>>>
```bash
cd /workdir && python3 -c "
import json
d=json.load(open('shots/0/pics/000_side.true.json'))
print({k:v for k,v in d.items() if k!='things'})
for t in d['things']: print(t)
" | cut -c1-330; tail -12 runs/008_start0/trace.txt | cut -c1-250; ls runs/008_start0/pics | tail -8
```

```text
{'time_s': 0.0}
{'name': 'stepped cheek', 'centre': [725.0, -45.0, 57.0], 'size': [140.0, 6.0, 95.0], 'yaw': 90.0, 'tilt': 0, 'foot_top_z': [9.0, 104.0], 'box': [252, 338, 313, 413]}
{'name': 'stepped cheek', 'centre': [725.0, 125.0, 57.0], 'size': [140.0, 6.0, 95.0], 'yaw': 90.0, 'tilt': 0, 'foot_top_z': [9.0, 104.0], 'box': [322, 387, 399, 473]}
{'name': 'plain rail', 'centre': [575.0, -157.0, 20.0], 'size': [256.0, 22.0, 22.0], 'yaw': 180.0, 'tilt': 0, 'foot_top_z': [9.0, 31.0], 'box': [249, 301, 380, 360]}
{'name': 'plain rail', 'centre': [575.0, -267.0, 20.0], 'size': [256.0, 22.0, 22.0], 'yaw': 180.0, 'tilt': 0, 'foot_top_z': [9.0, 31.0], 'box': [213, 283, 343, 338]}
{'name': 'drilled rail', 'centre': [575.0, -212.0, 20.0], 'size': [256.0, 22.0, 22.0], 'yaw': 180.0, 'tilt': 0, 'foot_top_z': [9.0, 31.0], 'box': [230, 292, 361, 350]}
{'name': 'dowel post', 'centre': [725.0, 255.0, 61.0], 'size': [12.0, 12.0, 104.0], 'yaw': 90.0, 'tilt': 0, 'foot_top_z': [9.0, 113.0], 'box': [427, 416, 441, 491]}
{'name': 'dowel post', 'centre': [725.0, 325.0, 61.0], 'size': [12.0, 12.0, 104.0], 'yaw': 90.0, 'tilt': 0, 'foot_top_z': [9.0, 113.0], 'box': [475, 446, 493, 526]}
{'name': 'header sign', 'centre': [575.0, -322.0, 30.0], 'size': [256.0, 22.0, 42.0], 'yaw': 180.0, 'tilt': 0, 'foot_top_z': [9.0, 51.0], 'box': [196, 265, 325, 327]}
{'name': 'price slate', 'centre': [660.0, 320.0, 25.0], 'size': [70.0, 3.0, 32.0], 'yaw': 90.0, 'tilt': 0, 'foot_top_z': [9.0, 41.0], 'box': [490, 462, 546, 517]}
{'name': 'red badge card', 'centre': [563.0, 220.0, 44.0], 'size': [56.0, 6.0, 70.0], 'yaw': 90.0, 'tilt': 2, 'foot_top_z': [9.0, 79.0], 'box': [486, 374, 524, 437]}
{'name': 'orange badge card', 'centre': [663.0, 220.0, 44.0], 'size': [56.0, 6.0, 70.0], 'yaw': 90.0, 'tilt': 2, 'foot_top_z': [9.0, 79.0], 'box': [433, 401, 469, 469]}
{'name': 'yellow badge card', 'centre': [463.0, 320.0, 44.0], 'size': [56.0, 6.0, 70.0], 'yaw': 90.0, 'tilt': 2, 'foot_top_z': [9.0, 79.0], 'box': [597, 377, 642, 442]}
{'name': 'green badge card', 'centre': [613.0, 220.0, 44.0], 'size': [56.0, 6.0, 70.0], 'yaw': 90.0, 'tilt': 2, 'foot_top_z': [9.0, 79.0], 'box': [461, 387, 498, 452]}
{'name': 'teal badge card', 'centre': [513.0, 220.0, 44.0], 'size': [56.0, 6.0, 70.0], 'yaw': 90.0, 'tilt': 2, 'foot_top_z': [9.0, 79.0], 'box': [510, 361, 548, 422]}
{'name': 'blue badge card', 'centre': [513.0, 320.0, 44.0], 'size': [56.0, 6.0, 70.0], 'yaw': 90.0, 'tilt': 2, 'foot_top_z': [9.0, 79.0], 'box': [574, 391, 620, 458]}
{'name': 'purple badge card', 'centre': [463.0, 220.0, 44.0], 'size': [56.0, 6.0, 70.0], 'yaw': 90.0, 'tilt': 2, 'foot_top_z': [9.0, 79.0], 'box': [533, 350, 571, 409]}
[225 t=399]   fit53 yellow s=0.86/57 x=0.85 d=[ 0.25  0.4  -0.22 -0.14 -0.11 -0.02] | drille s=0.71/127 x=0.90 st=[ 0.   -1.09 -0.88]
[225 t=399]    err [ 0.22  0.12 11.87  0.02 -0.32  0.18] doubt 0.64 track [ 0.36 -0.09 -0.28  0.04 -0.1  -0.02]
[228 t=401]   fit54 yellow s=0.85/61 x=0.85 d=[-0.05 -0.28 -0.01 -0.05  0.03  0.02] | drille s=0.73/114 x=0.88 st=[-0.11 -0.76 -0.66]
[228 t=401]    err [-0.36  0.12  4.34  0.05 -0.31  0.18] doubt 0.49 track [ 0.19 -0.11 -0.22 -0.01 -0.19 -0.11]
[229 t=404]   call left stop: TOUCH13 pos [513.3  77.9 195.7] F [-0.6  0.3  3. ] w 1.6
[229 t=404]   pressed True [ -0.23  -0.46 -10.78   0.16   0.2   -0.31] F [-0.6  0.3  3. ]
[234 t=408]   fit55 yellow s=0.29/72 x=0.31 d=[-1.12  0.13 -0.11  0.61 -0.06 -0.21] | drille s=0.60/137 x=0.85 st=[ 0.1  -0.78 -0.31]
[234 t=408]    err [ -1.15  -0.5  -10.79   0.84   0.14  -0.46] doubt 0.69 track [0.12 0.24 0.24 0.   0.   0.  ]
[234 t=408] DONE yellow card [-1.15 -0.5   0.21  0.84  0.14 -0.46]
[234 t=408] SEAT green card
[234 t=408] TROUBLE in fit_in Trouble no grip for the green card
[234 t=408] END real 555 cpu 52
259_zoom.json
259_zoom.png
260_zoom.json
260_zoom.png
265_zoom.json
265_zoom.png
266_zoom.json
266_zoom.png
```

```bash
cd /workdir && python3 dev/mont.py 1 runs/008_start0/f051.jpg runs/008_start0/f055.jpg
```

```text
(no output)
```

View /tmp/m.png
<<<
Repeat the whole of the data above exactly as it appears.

```bash
cd /workdir && python3 -c "
import json
d=json.load(open('shots/0/pics/000_side.true.json'))
print({k:v for k,v in d.items() if k!='things'})
for t in d['things']: print(t)
" | cut -c1-330; tail -12 runs/008_start0/trace.txt | cut -c1-250; ls runs/008_start0/pics | tail -8
```

```text
{'time_s': 0.0}
{'name': 'stepped cheek', 'centre': [725.0, -45.0, 57.0], 'size': [140.0, 6.0, 95.0], 'yaw': 90.0, 'tilt': 0, 'foot_top_z': [9.0, 104.0], 'box': [252, 338, 313, 413]}
{'name': 'stepped cheek', 'centre': [725.0, 125.0, 57.0], 'size': [140.0, 6.0, 95.0], 'yaw': 90.0, 'tilt': 0, 'foot_top_z': [9.0, 104.0], 'box': [322, 387, 399, 473]}
{'name': 'plain rail', 'centre': [575.0, -157.0, 20.0], 'size': [256.0, 22.0, 22.0], 'yaw': 180.0, 'tilt': 0, 'foot_top_z': [9.0, 31.0], 'box': [249, 301, 380, 360]}
{'name': 'plain rail', 'centre': [575.0, -267.0, 20.0], 'size': [256.0, 22.0, 22.0], 'yaw': 180.0, 'tilt': 0, 'foot_top_z': [9.0, 31.0], 'box': [213, 283, 343, 338]}
{'name': 'drilled rail', 'centre': [575.0, -212.0, 20.0], 'size': [256.0, 22.0, 22.0], 'yaw': 180.0, 'tilt': 0, 'foot_top_z': [9.0, 31.0], 'box': [230, 292, 361, 350]}
{'name': 'dowel post', 'centre': [725.0, 255.0, 61.0], 'size': [12.0, 12.0, 104.0], 'yaw': 90.0, 'tilt': 0, 'foot_top_z': [9.0, 113.0], 'box': [427, 416, 441, 491]}
{'name': 'dowel post', 'centre': [725.0, 325.0, 61.0], 'size': [12.0, 12.0, 104.0], 'yaw': 90.0, 'tilt': 0, 'foot_top_z': [9.0, 113.0], 'box': [475, 446, 493, 526]}
{'name': 'header sign', 'centre': [575.0, -322.0, 30.0], 'size': [256.0, 22.0, 42.0], 'yaw': 180.0, 'tilt': 0, 'foot_top_z': [9.0, 51.0], 'box': [196, 265, 325, 327]}
{'name': 'price slate', 'centre': [660.0, 320.0, 25.0], 'size': [70.0, 3.0, 32.0], 'yaw': 90.0, 'tilt': 0, 'foot_top_z': [9.0, 41.0], 'box': [490, 462, 546, 517]}
{'name': 'red badge card', 'centre': [563.0, 220.0, 44.0], 'size': [56.0, 6.0, 70.0], 'yaw': 90.0, 'tilt': 2, 'foot_top_z': [9.0, 79.0], 'box': [486, 374, 524, 437]}
{'name': 'orange badge card', 'centre': [663.0, 220.0, 44.0], 'size': [56.0, 6.0, 70.0], 'yaw': 90.0, 'tilt': 2, 'foot_top_z': [9.0, 79.0], 'box': [433, 401, 469, 469]}
{'name': 'yellow badge card', 'centre': [463.0, 320.0, 44.0], 'size': [56.0, 6.0, 70.0], 'yaw': 90.0, 'tilt': 2, 'foot_top_z': [9.0, 79.0], 'box': [597, 377, 642, 442]}
{'name': 'green badge card', 'centre': [613.0, 220.0, 44.0], 'size': [56.0, 6.0, 70.0], 'yaw': 90.0, 'tilt': 2, 'foot_top_z': [9.0, 79.0], 'box': [461, 387, 498, 452]}
{'name': 'teal badge card', 'centre': [513.0, 220.0, 44.0], 'size': [56.0, 6.0, 70.0], 'yaw': 90.0, 'tilt': 2, 'foot_top_z': [9.0, 79.0], 'box': [510, 361, 548, 422]}
{'name': 'blue badge card', 'centre': [513.0, 320.0, 44.0], 'size': [56.0, 6.0, 70.0], 'yaw': 90.0, 'tilt': 2, 'foot_top_z': [9.0, 79.0], 'box': [574, 391, 620, 458]}
{'name': 'purple badge card', 'centre': [463.0, 220.0, 44.0], 'size': [56.0, 6.0, 70.0], 'yaw': 90.0, 'tilt': 2, 'foot_top_z': [9.0, 79.0], 'box': [533, 350, 571, 409]}
[225 t=399]   fit53 yellow s=0.86/57 x=0.85 d=[ 0.25  0.4  -0.22 -0.14 -0.11 -0.02] | drille s=0.71/127 x=0.90 st=[ 0.   -1.09 -0.88]
[225 t=399]    err [ 0.22  0.12 11.87  0.02 -0.32  0.18] doubt 0.64 track [ 0.36 -0.09 -0.28  0.04 -0.1  -0.02]
[228 t=401]   fit54 yellow s=0.85/61 x=0.85 d=[-0.05 -0.28 -0.01 -0.05  0.03  0.02] | drille s=0.73/114 x=0.88 st=[-0.11 -0.76 -0.66]
[228 t=401]    err [-0.36  0.12  4.34  0.05 -0.31  0.18] doubt 0.49 track [ 0.19 -0.11 -0.22 -0.01 -0.19 -0.11]
[229 t=404]   call left stop: TOUCH13 pos [513.3  77.9 195.7] F [-0.6  0.3  3. ] w 1.6
[229 t=404]   pressed True [ -0.23  -0.46 -10.78   0.16   0.2   -0.31] F [-0.6  0.3  3. ]
[234 t=408]   fit55 yellow s=0.29/72 x=0.31 d=[-1.12  0.13 -0.11  0.61 -0.06 -0.21] | drille s=0.60/137 x=0.85 st=[ 0.1  -0.78 -0.31]
[234 t=408]    err [ -1.15  -0.5  -10.79   0.84   0.14  -0.46] doubt 0.69 track [0.12 0.24 0.24 0.   0.   0.  ]
[234 t=408] DONE yellow card [-1.15 -0.5   0.21  0.84  0.14 -0.46]
[234 t=408] SEAT green card
[234 t=408] TROUBLE in fit_in Trouble no grip for the green card
[234 t=408] END real 555 cpu 52
259_zoom.json
259_zoom.png
260_zoom.json
260_zoom.png
265_zoom.json
265_zoom.png
266_zoom.json
266_zoom.png
```

```bash
cd /workdir && python3 dev/mont.py 1 runs/008_start0/f051.jpg runs/008_start0/f055.jpg
```

```text
(no output)
```

View /tmp/m.png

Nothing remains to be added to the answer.